Au 14ème siècle, l’identité de la sirène s’était standardisée comme étant une tentatrice à queue de poisson avec une voix hypnotique. Les mots sirène et sirène étaient interchangeables.
Lorsque Geoffrey Chaucer a traduit la Consolation de la philosophie de Boèce, (1378-1381) il a traduit sirenae par meremaydenes. Puis, dans Nonne Preestes Tale (1387-1400), il a décrit une « Chanson plus merier que le mermayde dans le see. »
Male Regle (Le régime masculin) de Thomas Hoccleve (1406)
« ….parle de meermaides dans le see,
How þat so inly mirie syngith shee
that the shipman therwith fallith asleepe,
And by hir aftir deuoured is he.
From al swich song is good men hem to keepepe. »
Dans le livre II du Faerie Queene d’Edmund Spenser (années 1590), « les sirènes… faisant de fausses mélodies » tentent les héros. Ces sirènes, explique Spenser, étaient autrefois de « belles dames » mais ont défié avec arrogance les « demoiselles d’Helicon » (les Muses grecques) et ont été transformées en poissons sous la taille en guise de punition. (Cela rejoint en quelque sorte la description de la Grèce faite par Pausanias vers le IIe siècle de notre ère, dans laquelle les sirènes et les muses se livrent à un concours de chant. Les Sirènes ont perdu et les Muses ont arraché leurs plumes pour en faire des couronnes.)

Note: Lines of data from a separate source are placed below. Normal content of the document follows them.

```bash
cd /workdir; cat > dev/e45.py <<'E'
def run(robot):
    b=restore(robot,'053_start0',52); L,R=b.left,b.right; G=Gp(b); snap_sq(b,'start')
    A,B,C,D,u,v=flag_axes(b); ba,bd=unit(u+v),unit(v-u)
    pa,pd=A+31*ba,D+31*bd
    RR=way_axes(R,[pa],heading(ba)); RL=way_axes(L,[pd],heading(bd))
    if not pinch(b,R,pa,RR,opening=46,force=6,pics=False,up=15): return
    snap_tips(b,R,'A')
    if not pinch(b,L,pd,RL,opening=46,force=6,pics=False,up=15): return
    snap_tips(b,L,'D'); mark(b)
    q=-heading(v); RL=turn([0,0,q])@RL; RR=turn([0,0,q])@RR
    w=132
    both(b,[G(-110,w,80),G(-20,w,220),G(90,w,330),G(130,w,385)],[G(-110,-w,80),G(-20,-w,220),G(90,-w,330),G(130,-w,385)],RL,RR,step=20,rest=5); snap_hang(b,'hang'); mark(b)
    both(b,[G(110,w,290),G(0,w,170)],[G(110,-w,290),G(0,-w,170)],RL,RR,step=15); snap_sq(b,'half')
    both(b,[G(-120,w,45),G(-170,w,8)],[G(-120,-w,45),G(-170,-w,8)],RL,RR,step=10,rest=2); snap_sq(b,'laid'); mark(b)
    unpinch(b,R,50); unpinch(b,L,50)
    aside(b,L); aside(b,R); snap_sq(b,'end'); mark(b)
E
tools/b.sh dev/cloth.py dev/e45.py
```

La version originale des Sirènes n’a jamais complètement disparu. William Browne, dans l’Inner Temple Masque (1615) décrivait les Syrènes « avec leurs parties supérieures comme des femmes jusqu’au navet, et le reste comme une poule. »
Pour autant, sirènes et sirènes restaient généralement synonymes, à quelques exceptions près. L’anglais a le mot mermaid pour la femme-poisson et sirène pour la femme-oiseau mythologique. En russe aussi, la sirène a survécu en tant que femme-oiseau. Mais dans de nombreuses autres langues, « sirène » est le mot qui désigne la sirène. Selon Wilfred Mustard, « dans la littérature française, italienne et espagnole, la sirène semble avoir toujours été en partie poisson. » Les langues qui utilisent uniquement sirène ou une variante pour « sirène » comprennent l’albanais, le basque, le bosniaque, le croate, le français, le galicien, l’italien, le letton, le polonais, le portugais, le roumain, le serbe, le slovène et l’espagnol. Les mammifères aquatiques comme les lamantins et les dugongs appartiennent à l’ordre des Sirenia. Un trouble congénital qui fait que les enfants naissent avec des jambes soudées est appelé Sirenomelia.
Les sirènes ont toujours été associées à l’océan et aux marins. Elles sont les enfants d’un dieu de la rivière. Il est logique que les gens les dépeignent comme étant à moitié poisson. Mais le changement pourrait-il avoir été intentionnel, au moins sur certaines parties ? Jane Harrison suggère que « la queue d’un monstre marin maléfique » était destinée à souligner la corruption et l’obscurité de la sirène (p. 169). Le livre Sea Enchantress : The Tale of the Mermaid and her Kin propose que l’intention était de donner à la belle sirène de la mer « une gracieuse queue de poisson, car un corps d’oiseau n’est guère séduisant en apparence » (p. 48). Des pistes de réflexion différentes, mais le même effet. Quelle que soit la cause de cette évolution, il est clair que la sirène moderne est véritablement la descendante directe de la sirène grecque antique.
SOURCES
- Elbein, Asher. « Les sirènes du mythe grec étaient des femmes-oiseaux, pas des sirènes ». Audubon. 2018.
- Dorofeeva, Anna. « La sirène : une crise d’identité médiévale ». Mittelalter. Interdisziplinäre Forschung und Rezeptionsgeschichte, 16 mai 2014,
- Harrison, Jane. Mythes de l’Odyssée, 1882. Chapitre 5.
- Le Bestiaire médiéval : Sirène.
- Mustard, Wilfred P. « Sirène-Mermaid ». Modern Language Notes, vol. 23, n° 1 (janv., 1908), pp. 21-24
- Pakis, Valentine A. « Duplicité contextuelle et variation textuelle : La Sirène et l’Onocentaure dans la tradition du Physiologus ». Mediaevistik, vol. 23, 2010, p. 115-185.
- Tsiafakis, Despoina. » Pelora : Créatures fabuleuses et/ou démons de la mort ? » Le sourire du centaure : L’animal humain dans l’art grec ancien. 2003-2004. p. 75.